Coalition forces to isolate Baghdad?
Now here is an interesting strategy:
Gen. Richard Myers, chairman of the Joint Chiefs of Staff, indicated the coming days might bring neither an all-out fight for the city, as many have predicted, nor a conventional siege of the capital.
“When you get to the point where Baghdad is basically isolated, then what is the situation you have in the country?” he said at a Pentagon news conference. “You have a country that Baghdad no longer controls, that whatever’s happening inside Baghdad is almost irrelevant compared to what’s going on in the rest of the country.”
Over time, Saddam Hussein and his inner circle would lose completely their ability to communicate with Iraq’s military forces, which already are in a state of disarray, and to control water and electricity, Myers said.

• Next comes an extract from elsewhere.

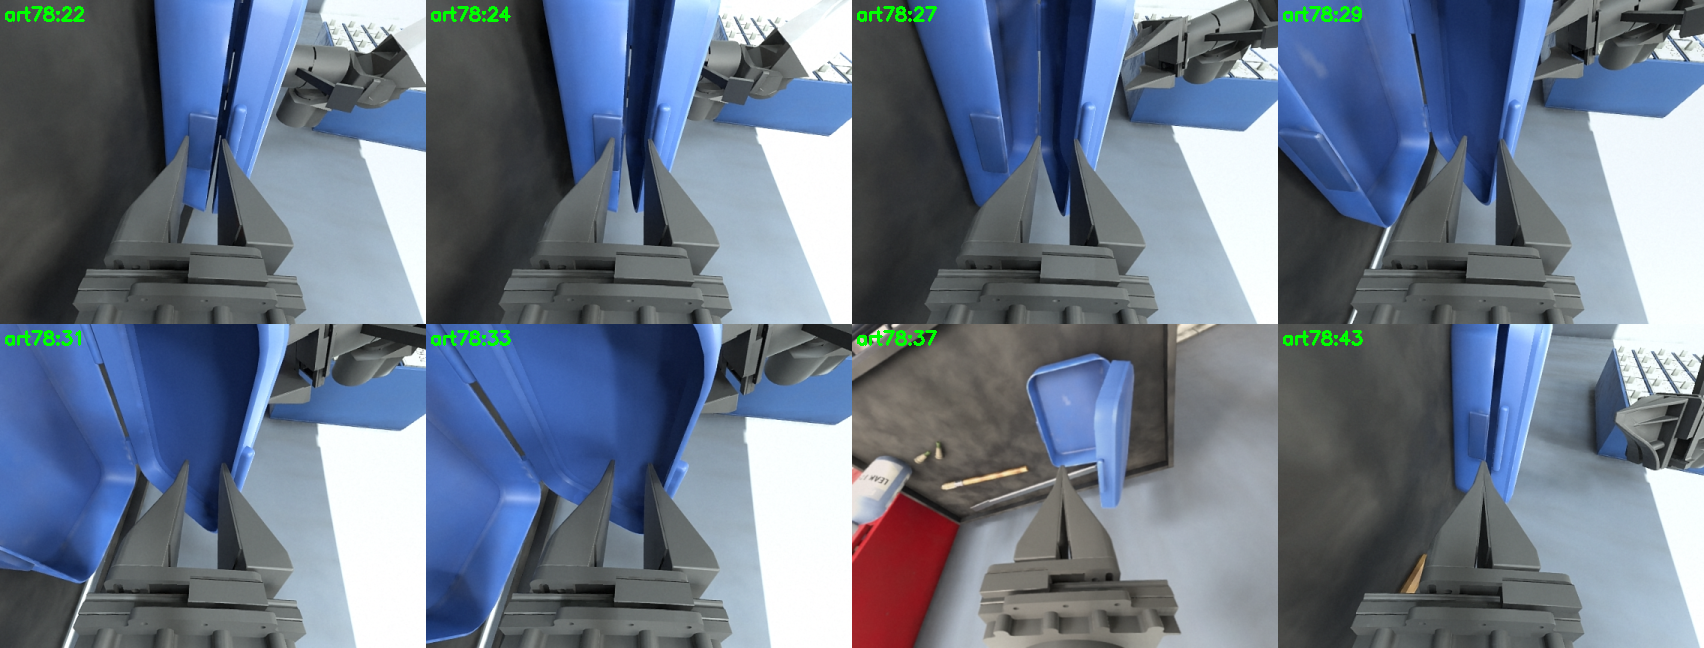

So by encircling Baghdad and effectively displacing the Ba’athist regime, the new Iraqi government can effectively take over and rebuild Iraq while Saddam rots away in the capital. I wouldn’t be surprised if the strategy for taking Baghdad wouldn’t be remarkably similar to the British strategy in Basrah of small incursions designed to destablize Ba’athist defenders over a period of time, all the while tightening the noose.
Of course, what happens to the civilians in Baghdad? The strategy certainly pre-empts any attempt by Saddam to dress his soldiers in US-UK uniforms to kill civilians by deliniating a clear line between where Coalition and Iraqi forces. Any real casualties could only be blamed on the Ba’athists, either actively by killing resistance forces or passively by prolonging the siege. Either way, it sure does put some pressure on those close to Saddam to show their cards. If Saddam is alive, then Baghdad could hold out. If not or if Saddam is incapacitated to some degree, then why continue the resistance?